Expelled from the CGT several hundred workers from Renault were involved in the SDR, (Syndicat Democratique Renault or Renault Democratic Union). This union, which had very few political militants outside the UC, took all their efforts and became practically their only organisation. But in addition to the climate of liberty which the strike and the creation of this union had forced on the union, the SDR enjoyed a certain number of successes such as the legal recognition of its representatives and, during the most triumphant Stalinism, political recognition by the CGT which, in 1949, had to accept the presence of open Trotskyists on a common platform.
Nevertheless in 1949 a split occurred and the organisation. which had never had more that two dozen members did not survive it. According to Barta’s analysis the working class vanguard was not able to create the necessary cadres.
1 Inversely when, after two weeks the Renault strike was reduced to departments 16 and 18, I limited its objective to payment for the time lost on strike.
2 The SDR was in fact the Union Communiste (Trotskyist).
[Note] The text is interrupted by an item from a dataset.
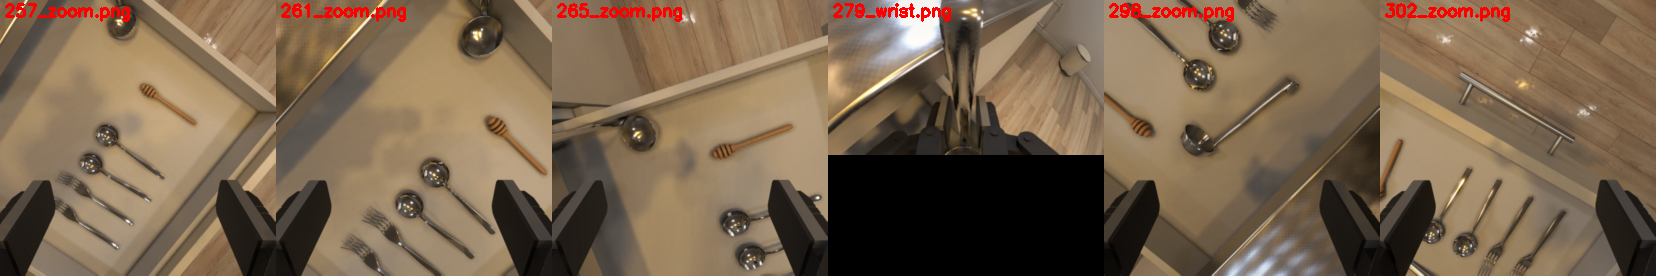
We had to give up all other activity, publications etc, to do the jobs that arose after the Renault strike. That is why the disappearance of the SDR meant the disappearance of the organisation.
3 In his recent pamphlet dealing with the Renault strike of 1947 P.Bois shows that he has no more undestanding of these events than he had at the time. He falsifies—and not only by omission!—the real history of that strike. And if nothing is more childish than to claim the ability to foretell the future, which you cannot do, nothing is more stupid that to try to make devoted and disinterested young activists believe that the tactical and strategic decisions of the highest level were taken by a young worker with no political experience even if he had been of a quite different calibre to Pierre Bois!
4 Barta, letter to B, 30th June 1975.
5 Barta, raising a point about L’Histoire du Mouvement trotskyiste en France by Jacques Roussel in August 1972.